Cidde (UNA) - İslam İşbirliği Teşkilatı (İİT), ABD Başkanı Donald Trump'ın Filistin halkını Gazze Şeridi dışına çıkarma çağrısı, Filistin toprakları üzerindeki iddia edilen İsrail egemenliğine verdiği destek ve UNRWA'ya sağlanan fonların askıya alınmasına ilişkin açıklamalarını kınadı ve kınadı. Bu açıklamaların işgalin, sömürgeci yerleşimin ve Filistin topraklarının zorla ele geçirilmesinin pekişmesine katkıda bulunduğunu, uluslararası hukuk ilkelerinin ve Güvenlik Konseyi Kararı 2334 dahil olmak üzere ilgili Birleşmiş Milletler kararlarının açık bir ihlalini oluşturduğunu ve barış şansını zayıflatıp bölgeyi istikrarsızlaştırma ihtimalinin yüksek olduğunu belirtti.

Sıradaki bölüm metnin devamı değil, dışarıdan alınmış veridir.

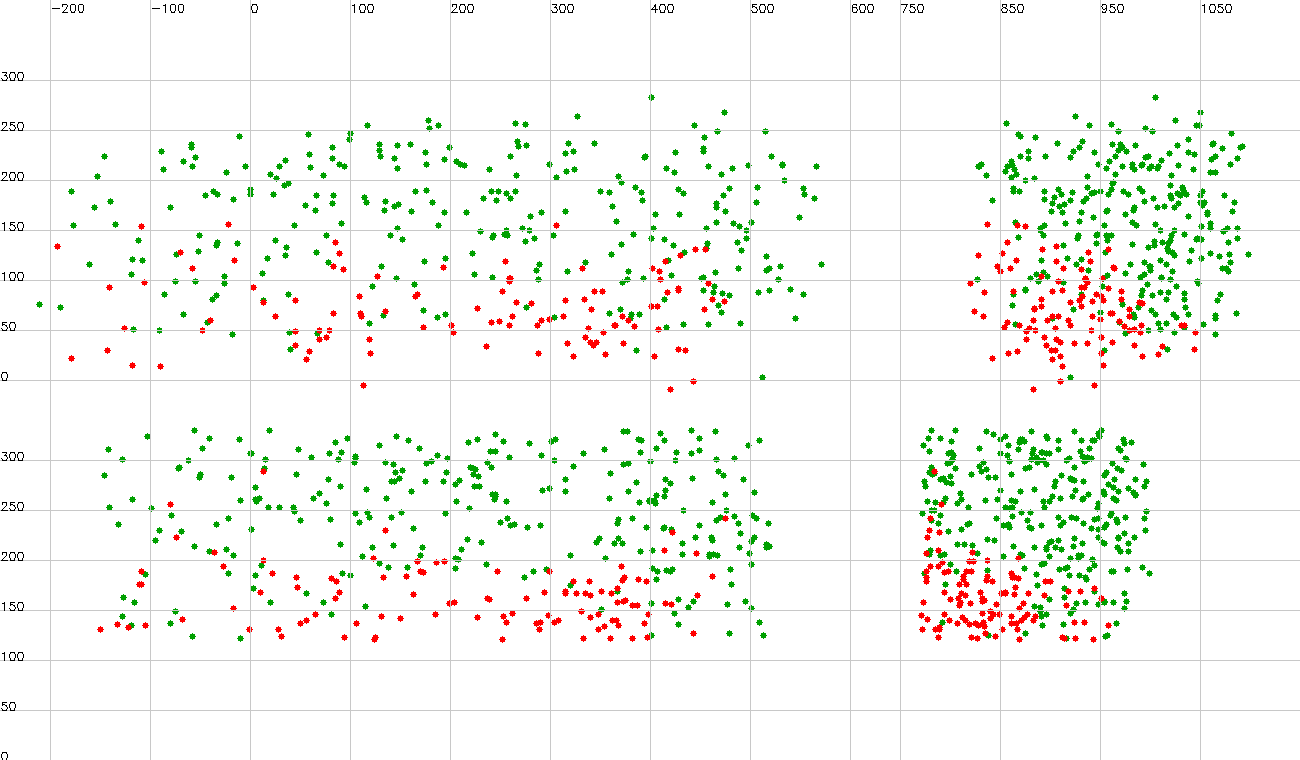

Örgüt ayrıca işgal altındaki Filistin topraklarının coğrafi, demografik veya hukuki gerçekliğini değiştirmeyi amaçlayan her türlü planı kesin bir şekilde reddettiğini belirterek, Gazze Şeridi'nin işgal altındaki Filistin Devleti'nin ayrılmaz bir parçası olduğunu vurgulayarak, kapsamlı ve sürdürülebilir bir ateşkes sağlanması, İsrail işgalinin tamamen geri çekilmesi, Filistinlilerin topraklarındaki kararlılıklarının güçlendirilmesi ve evlerine güvenli bir şekilde dönmeleri, Gazze Şeridi'ne acil yardım, ekonomik iyileşme ve yeniden inşa sağlanması ve İsrail işgalinin Filistin halkına karşı işlediği tüm suçların hesap verebilirliğinin sağlanması için ortak çaba gösterilmesi çağrısında bulundu.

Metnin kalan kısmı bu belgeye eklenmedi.